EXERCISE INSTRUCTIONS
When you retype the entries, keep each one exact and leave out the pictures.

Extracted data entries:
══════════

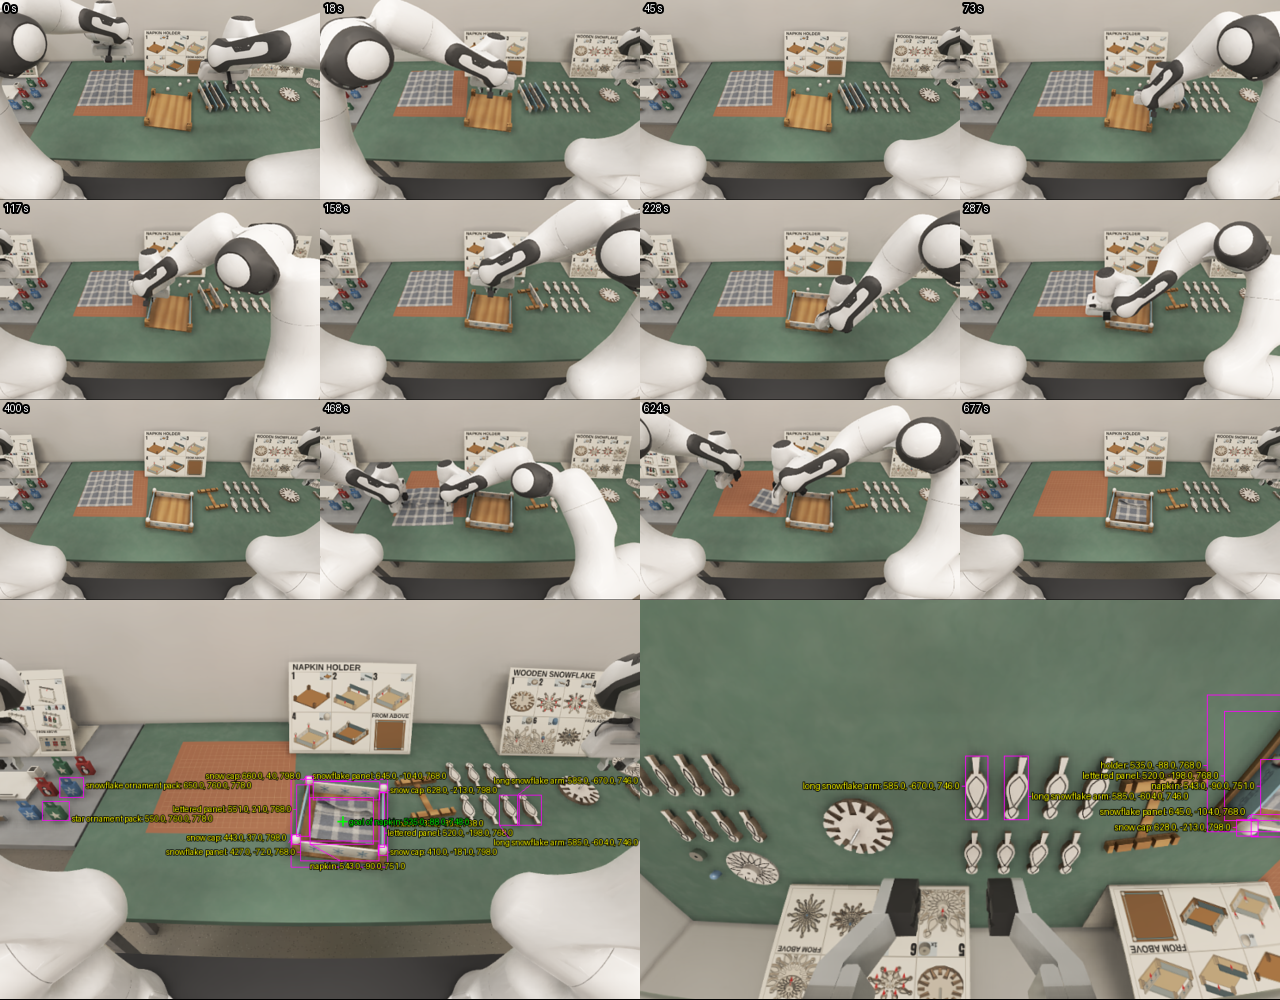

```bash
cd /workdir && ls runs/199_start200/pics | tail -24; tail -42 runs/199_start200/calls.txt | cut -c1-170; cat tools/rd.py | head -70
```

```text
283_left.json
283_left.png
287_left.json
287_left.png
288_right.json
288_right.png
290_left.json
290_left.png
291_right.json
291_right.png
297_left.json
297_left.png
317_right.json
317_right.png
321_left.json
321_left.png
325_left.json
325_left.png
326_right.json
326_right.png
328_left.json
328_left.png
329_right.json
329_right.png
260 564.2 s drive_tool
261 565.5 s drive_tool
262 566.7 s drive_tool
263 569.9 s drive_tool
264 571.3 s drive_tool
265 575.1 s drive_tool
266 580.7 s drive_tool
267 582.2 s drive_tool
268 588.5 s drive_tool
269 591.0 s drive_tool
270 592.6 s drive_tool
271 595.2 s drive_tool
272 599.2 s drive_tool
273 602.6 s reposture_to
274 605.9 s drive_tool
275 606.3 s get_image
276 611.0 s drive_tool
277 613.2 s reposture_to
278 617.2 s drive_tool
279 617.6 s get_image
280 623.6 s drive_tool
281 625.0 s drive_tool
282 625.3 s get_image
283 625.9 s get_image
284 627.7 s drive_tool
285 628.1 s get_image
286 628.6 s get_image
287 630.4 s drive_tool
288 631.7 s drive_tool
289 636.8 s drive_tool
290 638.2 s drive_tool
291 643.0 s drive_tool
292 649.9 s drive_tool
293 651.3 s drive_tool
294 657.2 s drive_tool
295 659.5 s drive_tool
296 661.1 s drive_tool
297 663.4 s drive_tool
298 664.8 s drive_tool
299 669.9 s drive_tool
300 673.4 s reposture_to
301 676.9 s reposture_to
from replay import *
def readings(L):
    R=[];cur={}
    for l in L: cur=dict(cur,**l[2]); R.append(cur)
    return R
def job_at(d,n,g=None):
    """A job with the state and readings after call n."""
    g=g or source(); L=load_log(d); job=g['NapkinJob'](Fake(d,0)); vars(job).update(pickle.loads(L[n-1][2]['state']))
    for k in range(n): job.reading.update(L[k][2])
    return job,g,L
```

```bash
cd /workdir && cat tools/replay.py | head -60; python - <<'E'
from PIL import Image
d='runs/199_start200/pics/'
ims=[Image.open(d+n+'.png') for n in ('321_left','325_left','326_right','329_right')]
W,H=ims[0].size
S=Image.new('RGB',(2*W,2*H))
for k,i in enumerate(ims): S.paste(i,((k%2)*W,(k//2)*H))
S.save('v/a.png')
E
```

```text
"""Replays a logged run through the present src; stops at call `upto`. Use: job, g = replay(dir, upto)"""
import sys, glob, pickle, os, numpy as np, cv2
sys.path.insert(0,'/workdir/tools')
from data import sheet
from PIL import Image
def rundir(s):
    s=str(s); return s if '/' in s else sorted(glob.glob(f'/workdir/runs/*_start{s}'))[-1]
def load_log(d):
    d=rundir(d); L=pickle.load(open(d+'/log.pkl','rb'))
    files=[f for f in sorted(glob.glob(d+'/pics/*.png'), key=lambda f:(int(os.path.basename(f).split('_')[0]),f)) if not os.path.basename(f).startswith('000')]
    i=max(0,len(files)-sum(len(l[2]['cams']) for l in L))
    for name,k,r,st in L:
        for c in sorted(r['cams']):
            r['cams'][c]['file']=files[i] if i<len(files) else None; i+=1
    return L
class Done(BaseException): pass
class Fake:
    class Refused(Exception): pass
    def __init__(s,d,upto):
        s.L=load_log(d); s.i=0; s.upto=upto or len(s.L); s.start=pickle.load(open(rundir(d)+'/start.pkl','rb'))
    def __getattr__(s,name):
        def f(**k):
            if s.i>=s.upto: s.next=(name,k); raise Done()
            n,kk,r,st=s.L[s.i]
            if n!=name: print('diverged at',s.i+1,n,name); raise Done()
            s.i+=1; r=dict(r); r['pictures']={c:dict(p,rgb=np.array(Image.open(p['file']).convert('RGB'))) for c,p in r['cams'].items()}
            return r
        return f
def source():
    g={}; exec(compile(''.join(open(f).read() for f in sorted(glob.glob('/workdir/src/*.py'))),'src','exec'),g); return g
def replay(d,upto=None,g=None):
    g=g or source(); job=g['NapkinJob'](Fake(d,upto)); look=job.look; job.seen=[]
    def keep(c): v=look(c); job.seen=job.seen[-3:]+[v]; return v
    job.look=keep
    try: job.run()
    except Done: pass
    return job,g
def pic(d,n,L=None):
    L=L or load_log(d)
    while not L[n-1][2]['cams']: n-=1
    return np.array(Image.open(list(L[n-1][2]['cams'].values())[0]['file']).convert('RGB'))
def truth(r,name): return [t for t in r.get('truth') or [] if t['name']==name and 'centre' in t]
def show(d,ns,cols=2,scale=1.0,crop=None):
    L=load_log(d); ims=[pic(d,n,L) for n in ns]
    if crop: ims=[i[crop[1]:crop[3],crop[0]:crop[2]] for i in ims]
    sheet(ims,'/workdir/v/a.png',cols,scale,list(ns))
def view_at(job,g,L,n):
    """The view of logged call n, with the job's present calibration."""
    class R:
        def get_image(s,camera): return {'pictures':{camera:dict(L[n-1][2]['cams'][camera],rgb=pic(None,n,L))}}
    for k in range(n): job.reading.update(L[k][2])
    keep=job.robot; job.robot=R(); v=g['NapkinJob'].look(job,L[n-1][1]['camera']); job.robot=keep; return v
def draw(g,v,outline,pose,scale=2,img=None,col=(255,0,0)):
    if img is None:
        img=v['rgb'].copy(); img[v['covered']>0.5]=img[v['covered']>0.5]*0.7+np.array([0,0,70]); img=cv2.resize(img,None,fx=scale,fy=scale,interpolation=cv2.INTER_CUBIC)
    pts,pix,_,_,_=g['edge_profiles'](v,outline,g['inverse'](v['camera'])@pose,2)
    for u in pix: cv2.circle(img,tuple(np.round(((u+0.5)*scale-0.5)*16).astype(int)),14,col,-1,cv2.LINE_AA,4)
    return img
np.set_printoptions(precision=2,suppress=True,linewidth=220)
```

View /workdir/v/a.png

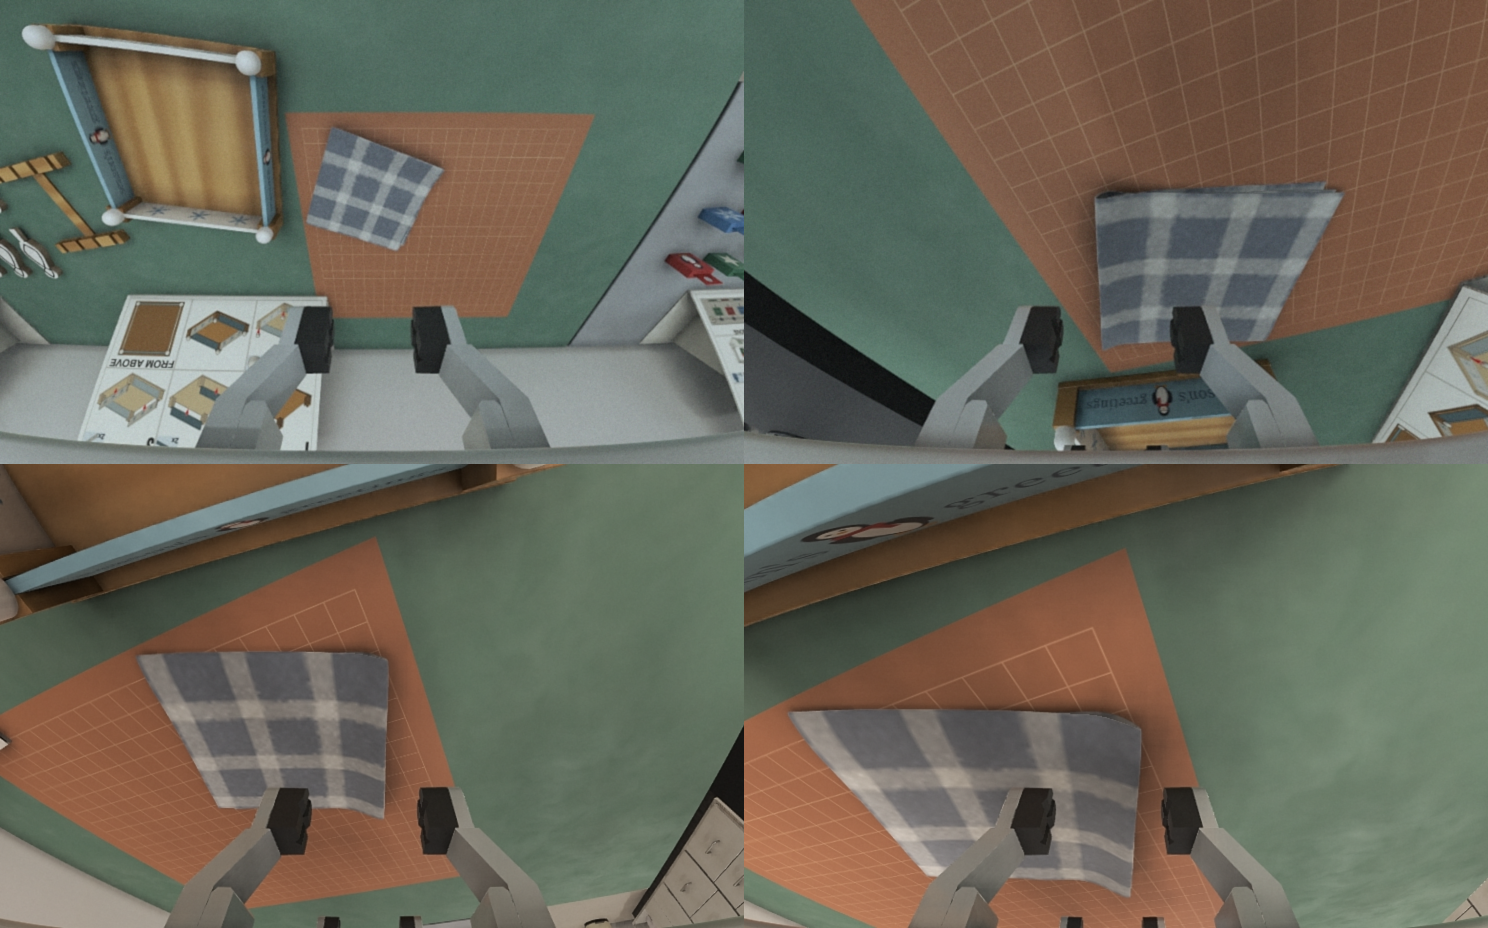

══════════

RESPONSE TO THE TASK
```bash
cd /workdir && ls runs/199_start200/pics | tail -24; tail -42 runs/199_start200/calls.txt | cut -c1-170; cat tools/rd.py | head -70
```

```text
283_left.json
283_left.png
287_left.json
287_left.png
288_right.json
288_right.png
290_left.json
290_left.png
291_right.json
291_right.png
297_left.json
297_left.png
317_right.json
317_right.png
321_left.json
321_left.png
325_left.json
325_left.png
326_right.json
326_right.png
328_left.json
328_left.png
329_right.json
329_right.png
260 564.2 s drive_tool
261 565.5 s drive_tool
262 566.7 s drive_tool
263 569.9 s drive_tool
264 571.3 s drive_tool
265 575.1 s drive_tool
266 580.7 s drive_tool
267 582.2 s drive_tool
268 588.5 s drive_tool
269 591.0 s drive_tool
270 592.6 s drive_tool
271 595.2 s drive_tool
272 599.2 s drive_tool
273 602.6 s reposture_to
274 605.9 s drive_tool
275 606.3 s get_image
276 611.0 s drive_tool
277 613.2 s reposture_to
278 617.2 s drive_tool
279 617.6 s get_image
280 623.6 s drive_tool
281 625.0 s drive_tool
282 625.3 s get_image
283 625.9 s get_image
284 627.7 s drive_tool
285 628.1 s get_image
286 628.6 s get_image
287 630.4 s drive_tool
288 631.7 s drive_tool
289 636.8 s drive_tool
290 638.2 s drive_tool
291 643.0 s drive_tool
292 649.9 s drive_tool
293 651.3 s drive_tool
294 657.2 s drive_tool
295 659.5 s drive_tool
296 661.1 s drive_tool
297 663.4 s drive_tool
298 664.8 s drive_tool
299 669.9 s drive_tool
300 673.4 s reposture_to
301 676.9 s reposture_to
from replay import *
def readings(L):
    R=[];cur={}
    for l in L: cur=dict(cur,**l[2]); R.append(cur)
    return R
def job_at(d,n,g=None):
    """A job with the state and readings after call n."""
    g=g or source(); L=load_log(d); job=g['NapkinJob'](Fake(d,0)); vars(job).update(pickle.loads(L[n-1][2]['state']))
    for k in range(n): job.reading.update(L[k][2])
    return job,g,L
```

```bash
cd /workdir && cat tools/replay.py | head -60; python - <<'E'
from PIL import Image
d='runs/199_start200/pics/'
ims=[Image.open(d+n+'.png') for n in ('321_left','325_left','326_right','329_right')]
W,H=ims[0].size
S=Image.new('RGB',(2*W,2*H))
for k,i in enumerate(ims): S.paste(i,((k%2)*W,(k//2)*H))
S.save('v/a.png')
E
```

```text
"""Replays a logged run through the present src; stops at call `upto`. Use: job, g = replay(dir, upto)"""
import sys, glob, pickle, os, numpy as np, cv2
sys.path.insert(0,'/workdir/tools')
from data import sheet
from PIL import Image
def rundir(s):
    s=str(s); return s if '/' in s else sorted(glob.glob(f'/workdir/runs/*_start{s}'))[-1]
def load_log(d):
    d=rundir(d); L=pickle.load(open(d+'/log.pkl','rb'))
    files=[f for f in sorted(glob.glob(d+'/pics/*.png'), key=lambda f:(int(os.path.basename(f).split('_')[0]),f)) if not os.path.basename(f).startswith('000')]
    i=max(0,len(files)-sum(len(l[2]['cams']) for l in L))
    for name,k,r,st in L:
        for c in sorted(r['cams']):
            r['cams'][c]['file']=files[i] if i<len(files) else None; i+=1
    return L
class Done(BaseException): pass
class Fake:
    class Refused(Exception): pass
    def __init__(s,d,upto):
        s.L=load_log(d); s.i=0; s.upto=upto or len(s.L); s.start=pickle.load(open(rundir(d)+'/start.pkl','rb'))
    def __getattr__(s,name):
        def f(**k):
            if s.i>=s.upto: s.next=(name,k); raise Done()
            n,kk,r,st=s.L[s.i]
            if n!=name: print('diverged at',s.i+1,n,name); raise Done()
            s.i+=1; r=dict(r); r['pictures']={c:dict(p,rgb=np.array(Image.open(p['file']).convert('RGB'))) for c,p in r['cams'].items()}
            return r
        return f
def source():
    g={}; exec(compile(''.join(open(f).read() for f in sorted(glob.glob('/workdir/src/*.py'))),'src','exec'),g); return g
def replay(d,upto=None,g=None):
    g=g or source(); job=g['NapkinJob'](Fake(d,upto)); look=job.look; job.seen=[]
    def keep(c): v=look(c); job.seen=job.seen[-3:]+[v]; return v
    job.look=keep
    try: job.run()
    except Done: pass
    return job,g
def pic(d,n,L=None):
    L=L or load_log(d)
    while not L[n-1][2]['cams']: n-=1
    return np.array(Image.open(list(L[n-1][2]['cams'].values())[0]['file']).convert('RGB'))
def truth(r,name): return [t for t in r.get('truth') or [] if t['name']==name and 'centre' in t]
def show(d,ns,cols=2,scale=1.0,crop=None):
    L=load_log(d); ims=[pic(d,n,L) for n in ns]
    if crop: ims=[i[crop[1]:crop[3],crop[0]:crop[2]] for i in ims]
    sheet(ims,'/workdir/v/a.png',cols,scale,list(ns))
def view_at(job,g,L,n):
    """The view of logged call n, with the job's present calibration."""
    class R:
        def get_image(s,camera): return {'pictures':{camera:dict(L[n-1][2]['cams'][camera],rgb=pic(None,n,L))}}
    for k in range(n): job.reading.update(L[k][2])
    keep=job.robot; job.robot=R(); v=g['NapkinJob'].look(job,L[n-1][1]['camera']); job.robot=keep; return v
def draw(g,v,outline,pose,scale=2,img=None,col=(255,0,0)):
    if img is None:
        img=v['rgb'].copy(); img[v['covered']>0.5]=img[v['covered']>0.5]*0.7+np.array([0,0,70]); img=cv2.resize(img,None,fx=scale,fy=scale,interpolation=cv2.INTER_CUBIC)
    pts,pix,_,_,_=g['edge_profiles'](v,outline,g['inverse'](v['camera'])@pose,2)
    for u in pix: cv2.circle(img,tuple(np.round(((u+0.5)*scale-0.5)*16).astype(int)),14,col,-1,cv2.LINE_AA,4)
    return img
np.set_printoptions(precision=2,suppress=True,linewidth=220)
```

View /workdir/v/a.png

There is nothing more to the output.